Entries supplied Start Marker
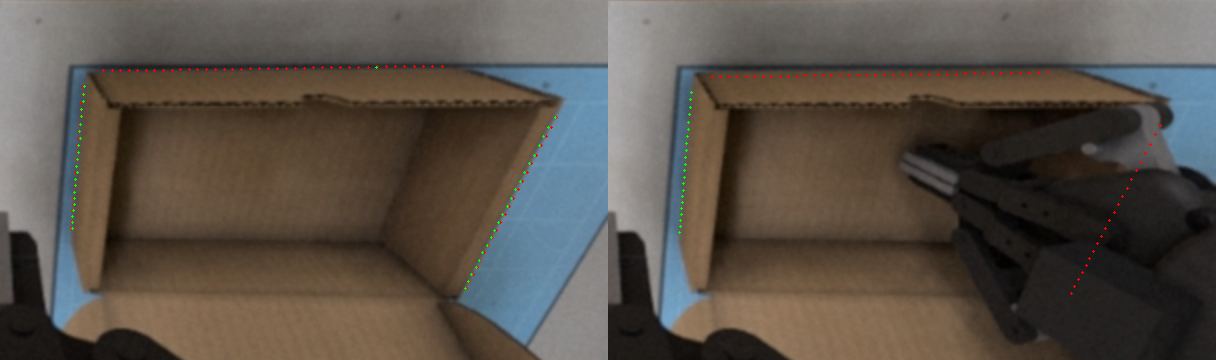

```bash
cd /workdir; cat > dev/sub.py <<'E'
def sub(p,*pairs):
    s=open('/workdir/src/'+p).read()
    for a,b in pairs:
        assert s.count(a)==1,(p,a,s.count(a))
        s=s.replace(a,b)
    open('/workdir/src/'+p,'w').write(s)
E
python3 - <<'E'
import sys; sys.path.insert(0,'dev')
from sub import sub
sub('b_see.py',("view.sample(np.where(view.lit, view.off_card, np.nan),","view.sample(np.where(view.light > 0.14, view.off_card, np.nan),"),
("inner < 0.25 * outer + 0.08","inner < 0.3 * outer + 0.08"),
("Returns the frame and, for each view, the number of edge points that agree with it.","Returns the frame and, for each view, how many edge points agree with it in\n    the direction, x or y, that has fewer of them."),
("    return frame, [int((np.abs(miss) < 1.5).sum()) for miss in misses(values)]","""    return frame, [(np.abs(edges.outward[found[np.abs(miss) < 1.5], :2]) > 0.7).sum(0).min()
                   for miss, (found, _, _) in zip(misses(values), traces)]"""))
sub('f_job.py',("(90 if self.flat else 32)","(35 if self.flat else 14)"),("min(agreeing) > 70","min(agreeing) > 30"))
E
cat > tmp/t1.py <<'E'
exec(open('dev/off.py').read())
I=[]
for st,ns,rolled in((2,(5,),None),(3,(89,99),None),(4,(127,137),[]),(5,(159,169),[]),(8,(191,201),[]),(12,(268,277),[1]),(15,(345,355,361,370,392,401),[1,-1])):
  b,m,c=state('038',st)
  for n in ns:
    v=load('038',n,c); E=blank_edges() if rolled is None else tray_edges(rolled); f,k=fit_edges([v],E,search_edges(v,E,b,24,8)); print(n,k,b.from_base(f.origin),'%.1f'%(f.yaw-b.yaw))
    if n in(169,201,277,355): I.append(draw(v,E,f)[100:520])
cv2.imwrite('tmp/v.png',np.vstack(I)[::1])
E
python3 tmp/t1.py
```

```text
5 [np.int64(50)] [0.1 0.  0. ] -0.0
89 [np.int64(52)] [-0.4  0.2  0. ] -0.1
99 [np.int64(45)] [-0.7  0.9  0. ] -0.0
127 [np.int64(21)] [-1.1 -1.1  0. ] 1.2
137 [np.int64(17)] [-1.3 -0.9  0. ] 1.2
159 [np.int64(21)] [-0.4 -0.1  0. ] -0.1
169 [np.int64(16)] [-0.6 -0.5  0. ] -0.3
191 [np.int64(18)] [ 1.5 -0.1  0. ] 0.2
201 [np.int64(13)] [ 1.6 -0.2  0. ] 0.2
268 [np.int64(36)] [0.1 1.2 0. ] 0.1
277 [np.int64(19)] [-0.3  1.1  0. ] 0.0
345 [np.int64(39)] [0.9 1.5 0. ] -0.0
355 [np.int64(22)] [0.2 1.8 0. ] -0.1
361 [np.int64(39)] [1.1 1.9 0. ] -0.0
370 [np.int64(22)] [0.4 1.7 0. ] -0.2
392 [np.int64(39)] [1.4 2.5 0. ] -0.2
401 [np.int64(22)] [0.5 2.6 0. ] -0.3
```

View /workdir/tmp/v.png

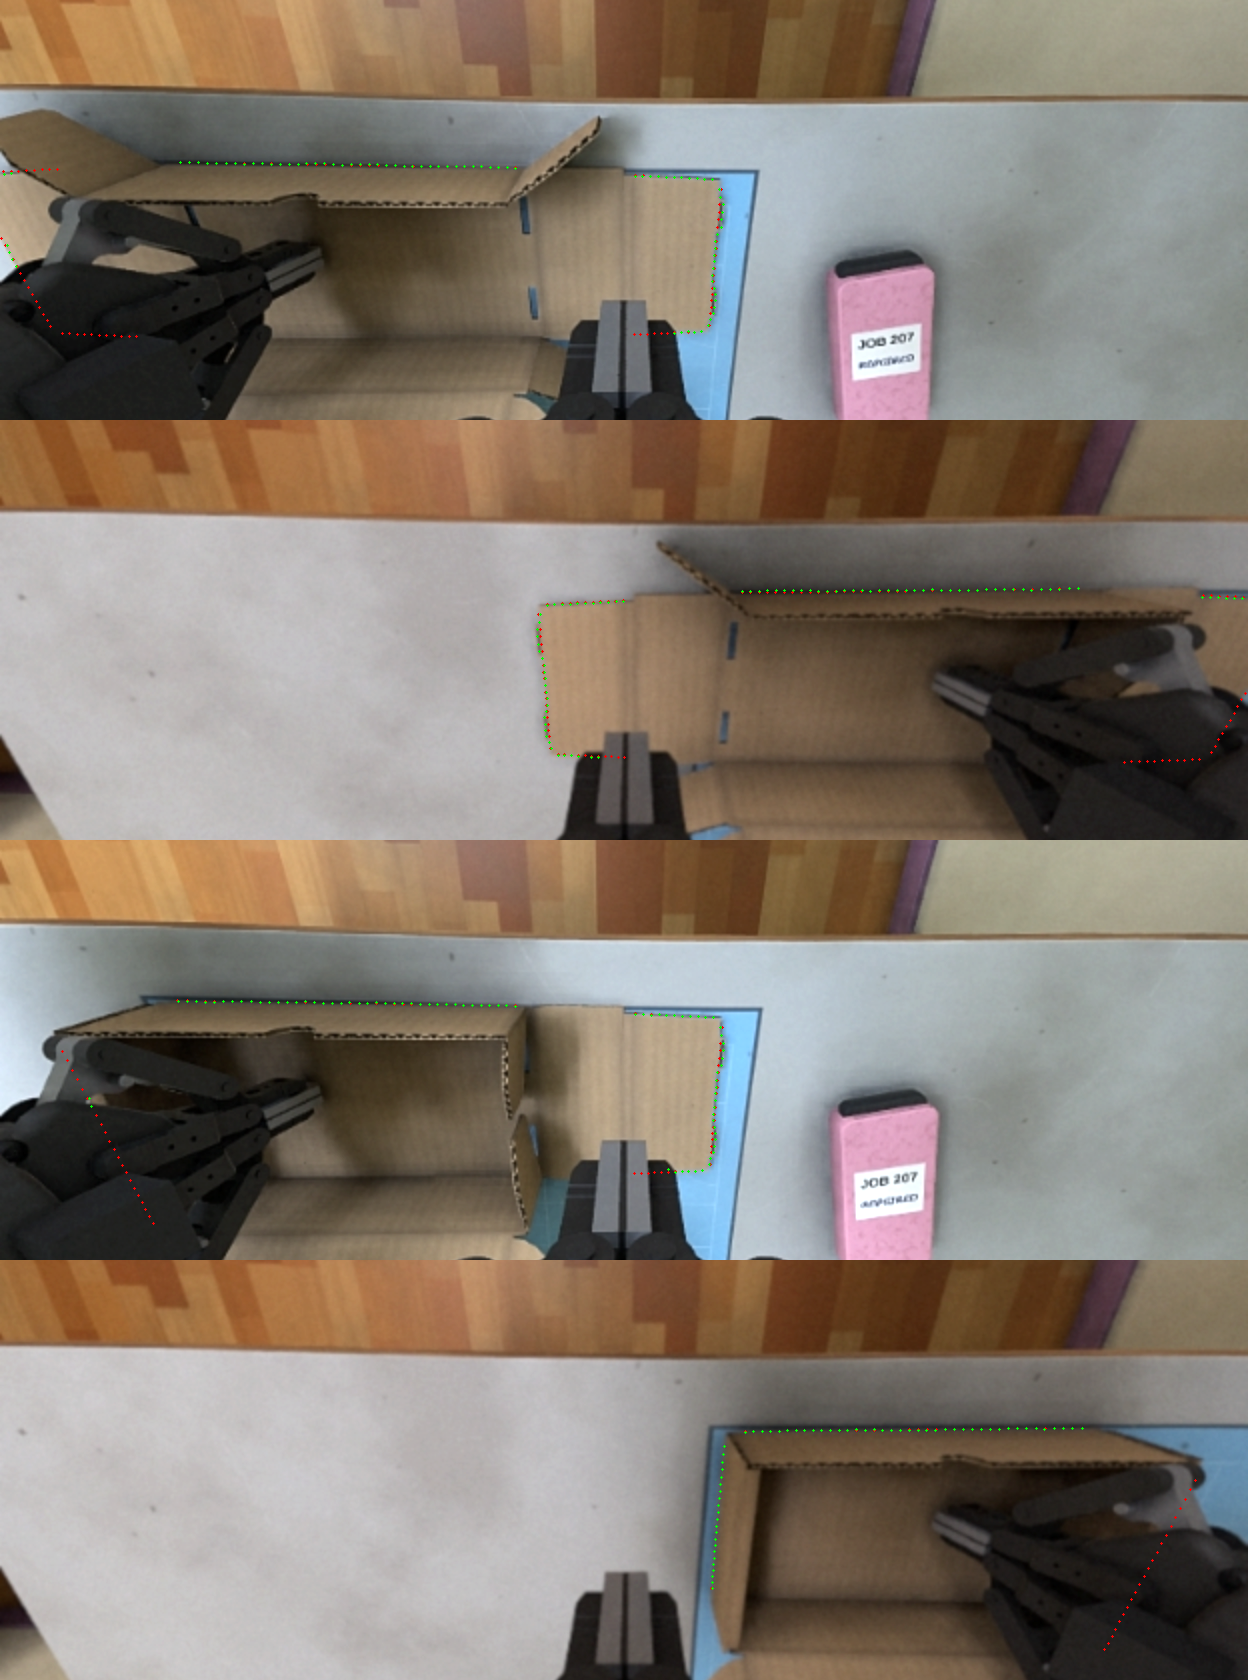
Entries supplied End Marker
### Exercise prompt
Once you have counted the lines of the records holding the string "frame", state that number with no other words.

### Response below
2